Pablo nos espera, con su pijama, en el jardín. Va a entrar en la tienda de campaña con forma de cohete. Voy detrás de él, le llamo a gritos, corro para alcanzarlo. No quiero que se entristezca cuando descubra que son sólo dibujos en la lona, que no hay controles que pongan en marcha el cohete, que no va a poder irse a ver las estrellas.
- Don Manuel, ¿está usted bien? – dice la chica, la que tiene veintiún años; pero se encuentra a un mundo de distancia. Sus palabras se pierden entre los dobleces del tiempo.

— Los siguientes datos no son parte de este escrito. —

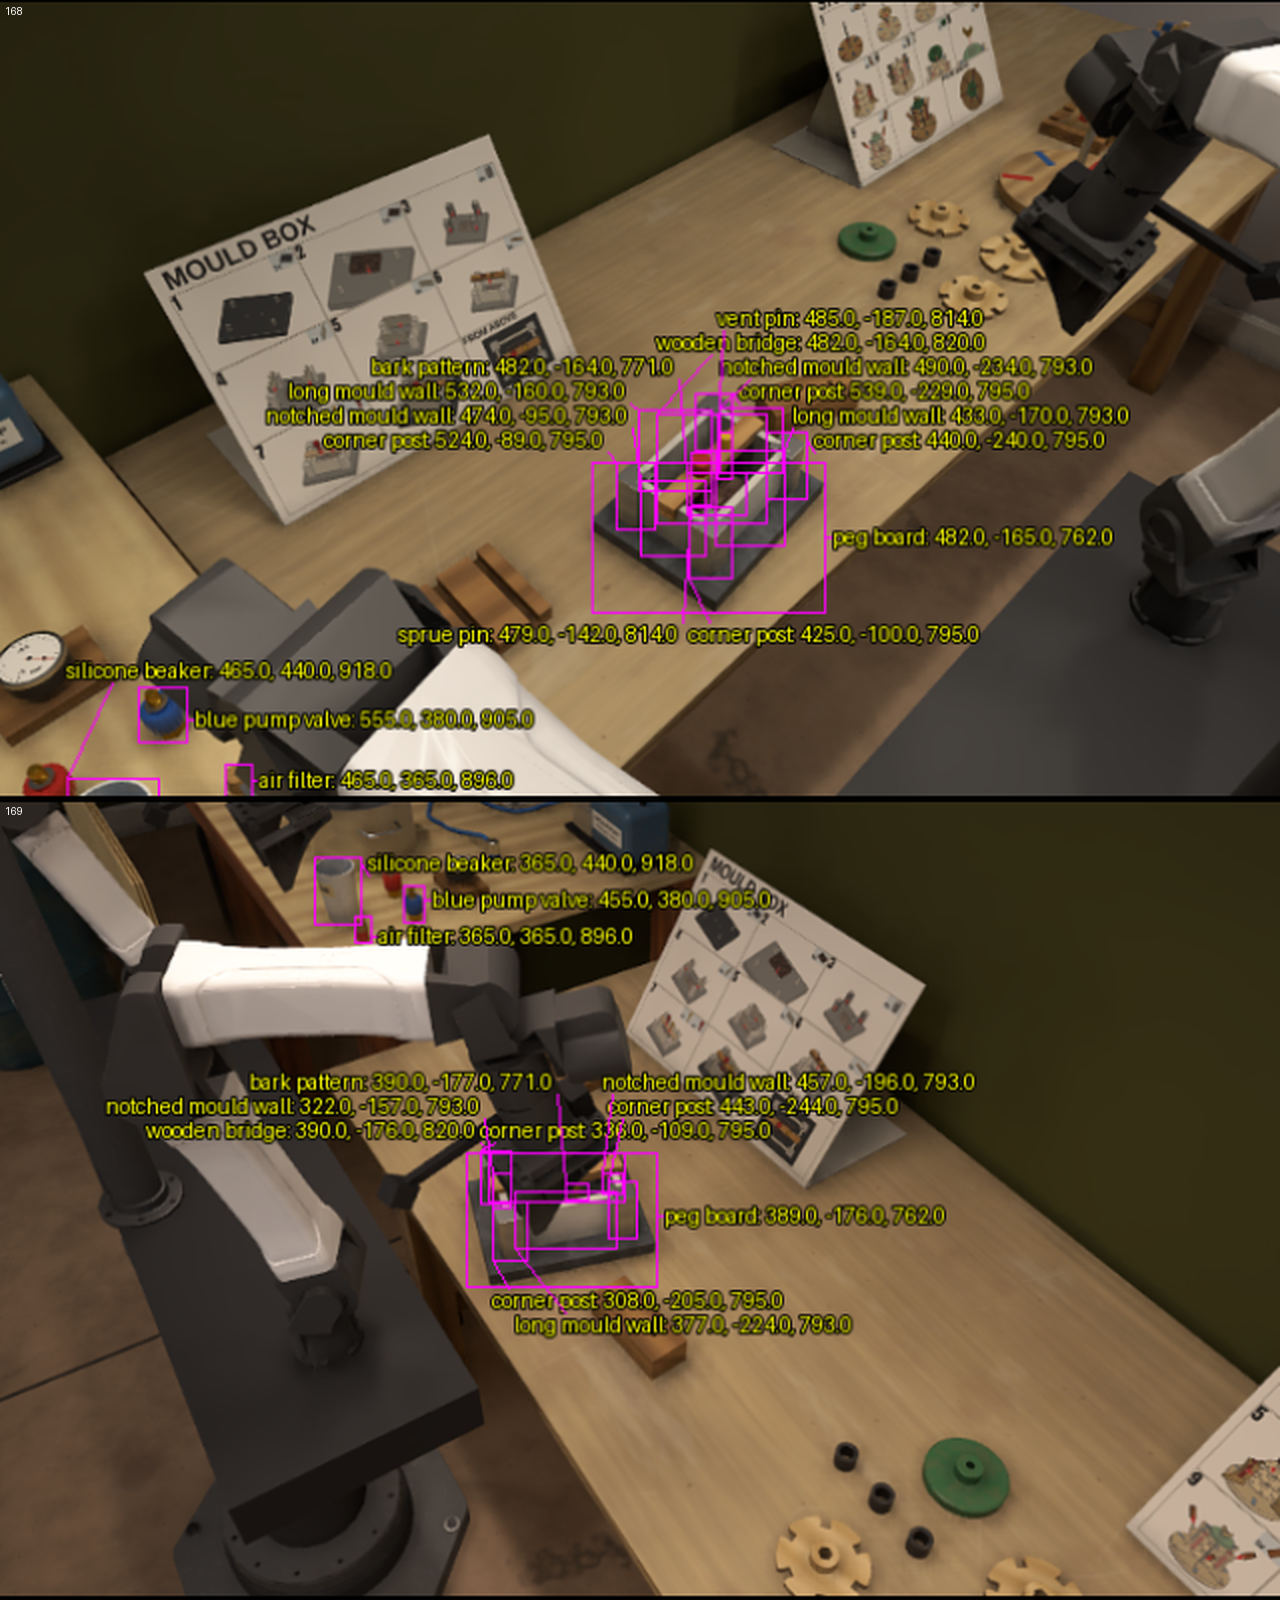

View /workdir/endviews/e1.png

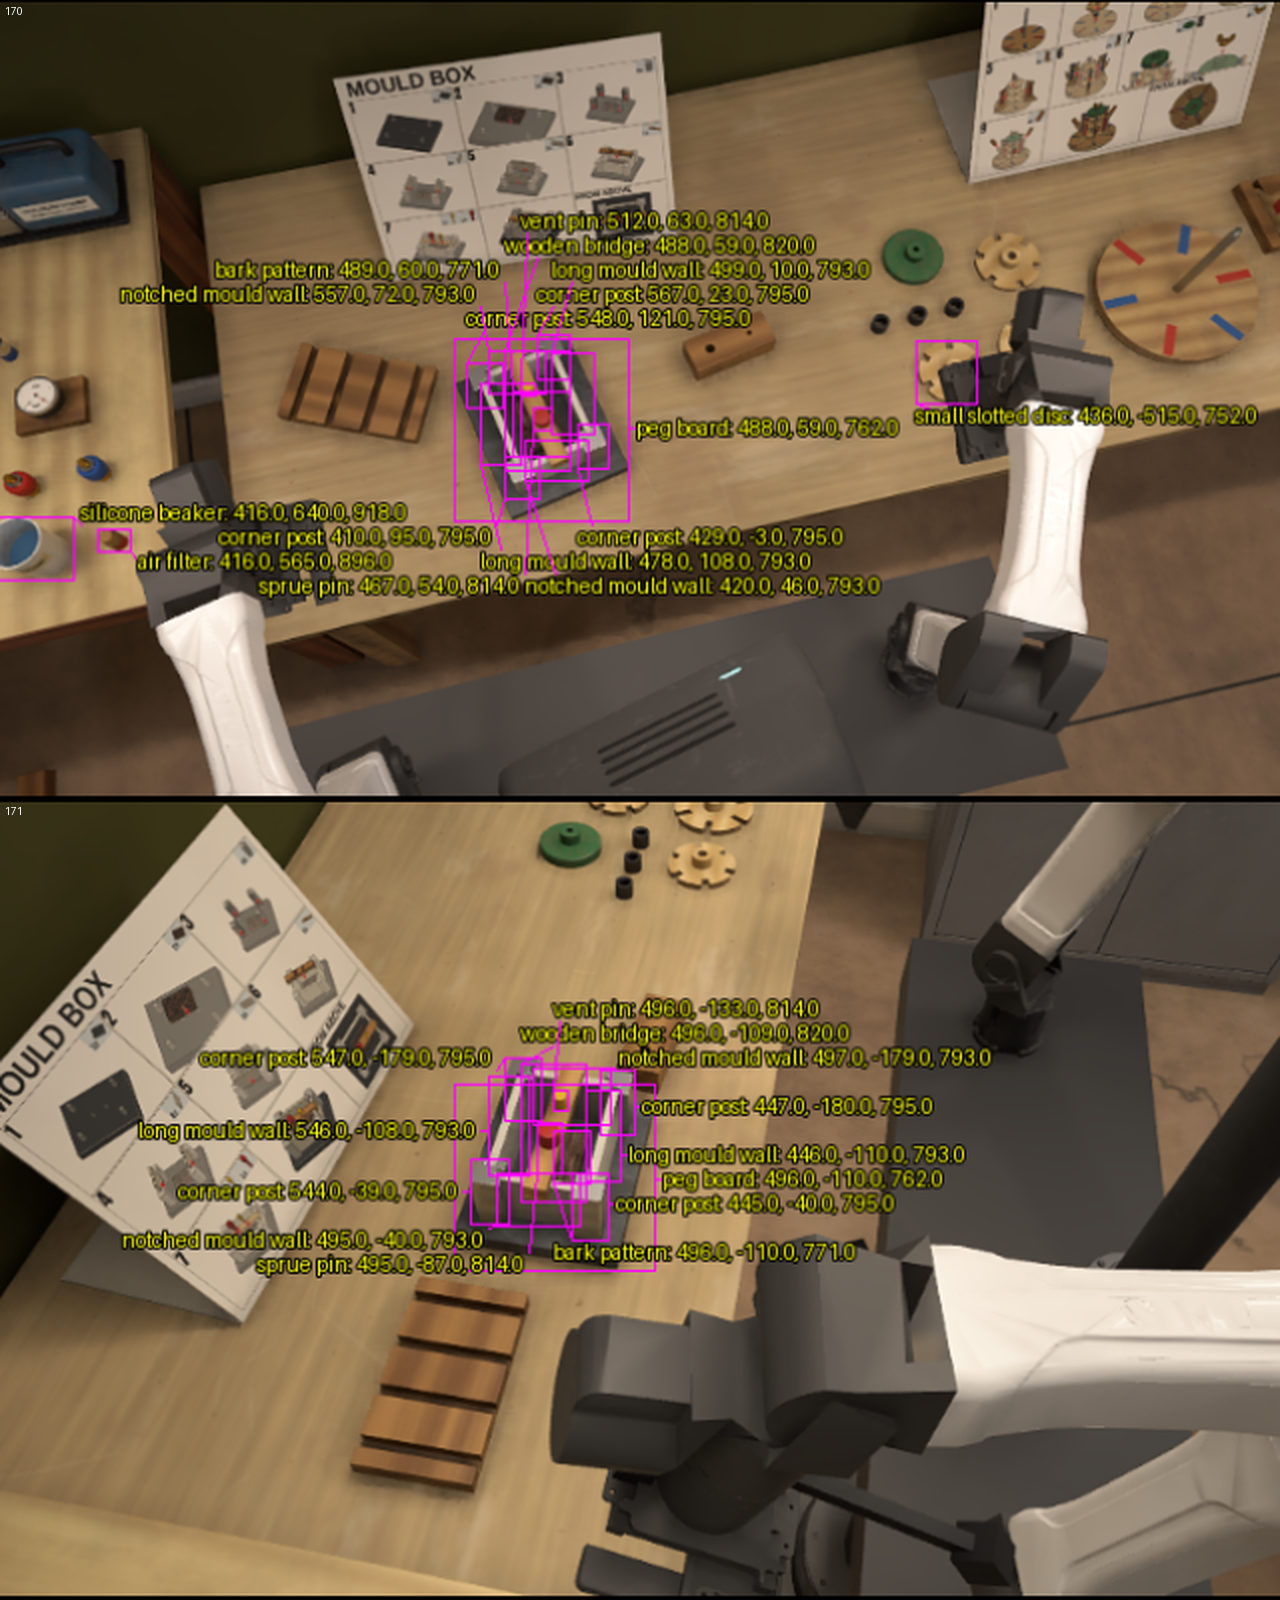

Pablo se ríe cuando entramos en el cohete y señala los controles. Sonrío aliviado, porque son de verdad, puedo escuchar el pitido intermitente que marca la cuenta atrás. Despegamos, y el incómodo pitido, ahora continuo, desaparece al fin. ¿Quién lo hubiera dicho? La tienda de campaña es una nave espacial y volamos a las estrellas.